Проснулся папа, проверещал тенорком из спальни:
– Матрена, воды в умывальник!..
Папа в халате, еще до кофе, прошел в гостиную к студенту, плотно прикрыв за собою дверь. Ипполит сел на сундук в прихожей – около окошка на двор и у двери в гостиную.
– Леонтий Владимирович, – говорил папа, – сейчас нету никаких каникул, время напряженное, империя находится в состоянии войны. Вчера ночью я не успел задать вам вопроса, вы все шутили, – почему вы оставили университет? – Мне это крайне важно знать.
Дядя Леонтий молчал, – должно быть, курил и затягивался.
– Вам неудобно сказать? – спросил папа.
– Да нет, не очень, – иначе, должно быть, сюда не заехал бы, – ответил дядя и добавил безразличным голосом, – выслали меня сюда под надзор полиции.
Теперь замолчал папа и крикнул затем, как кричал на «мужиков»:
– Как?! каким образом?!
– Очень просто, – как высылают. Папа спросил шепотом:
– Вы… как это, вы что же, народники или – как там – марксист?
– Это второстепенно.
– Нет, это крайне важно!., вы же знаете мое служебное положение!.. Я должен знать, кто вы…

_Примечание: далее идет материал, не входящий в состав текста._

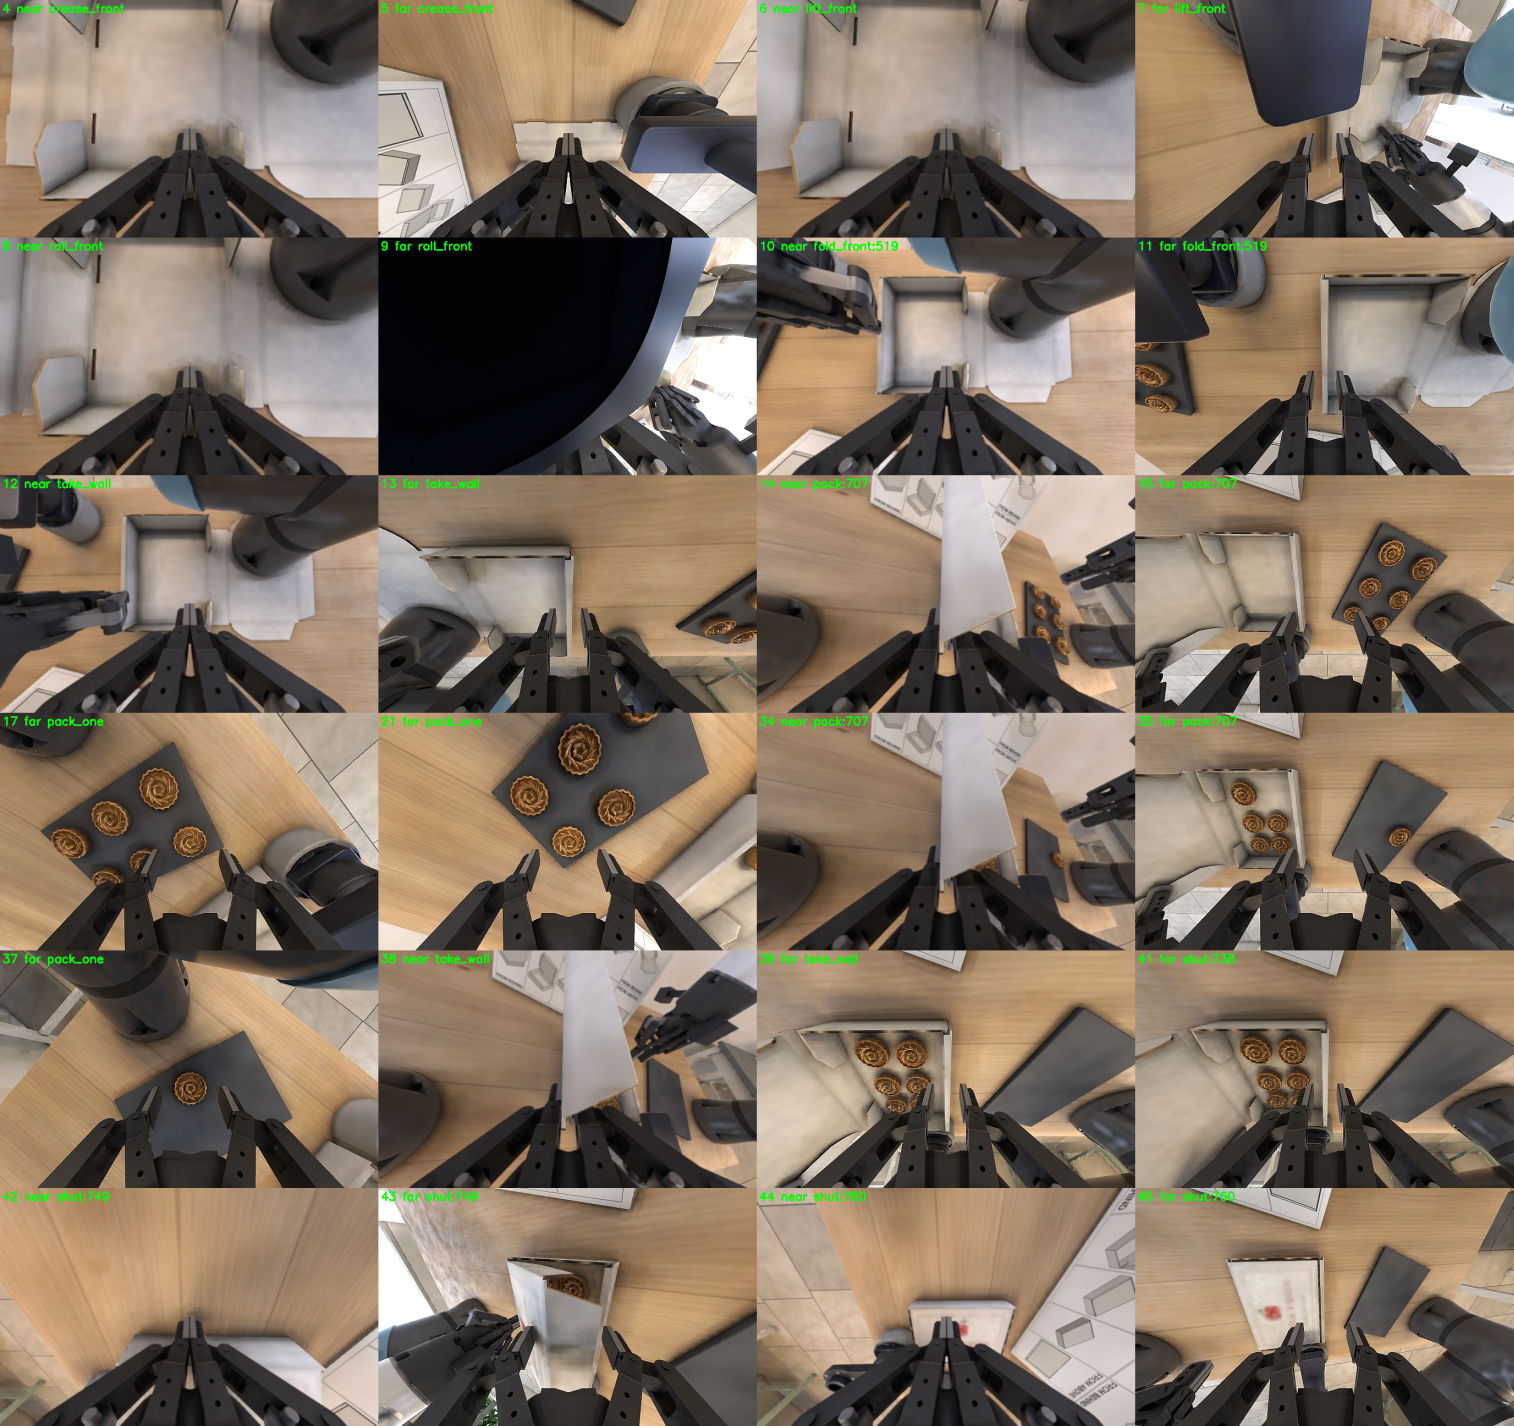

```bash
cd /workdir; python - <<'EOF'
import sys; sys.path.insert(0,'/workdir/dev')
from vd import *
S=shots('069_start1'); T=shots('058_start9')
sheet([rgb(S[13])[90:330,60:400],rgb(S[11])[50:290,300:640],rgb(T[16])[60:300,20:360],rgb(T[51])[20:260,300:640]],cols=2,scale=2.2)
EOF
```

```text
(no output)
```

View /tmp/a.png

– Афиноген Корнилович, я уже сказал, – выслан под наздор полиции. Ваше служебное положение – я узнал только вчера – от вас. Вы же некогда учились в университете. Я помнил вас студентом в нашем городке. А здесь у меня нет ни единой живой души… Земский начальник, – то есть тоже разновидность полиции, – никак не ожидал!.. А стало быть, вам известно, что, во-первых, допрашивали меня уже достаточное количество раз с пристрастием и без пристрастия, и вам утруждать себя в этом едва ли нужно, а во-вторых, еще в Библии сказано, что и камни иной раз вопиют, и мне казалось, что вы хотя и начальник, но все же земляк. Вопрос ясен. Ночи еще холодны и мокры, на улицах сыро, – а сейчас утро. Я могу через четверть часа покинуть ваш дом, – или, точнее: не то что могу, а – должен буду покинуть, ибо мне нечего делать – ну, с теми камнями, которые не вопиют… Не забывайте, что и я, как земляк, могу допросить – с пристрастием и без пристрастия…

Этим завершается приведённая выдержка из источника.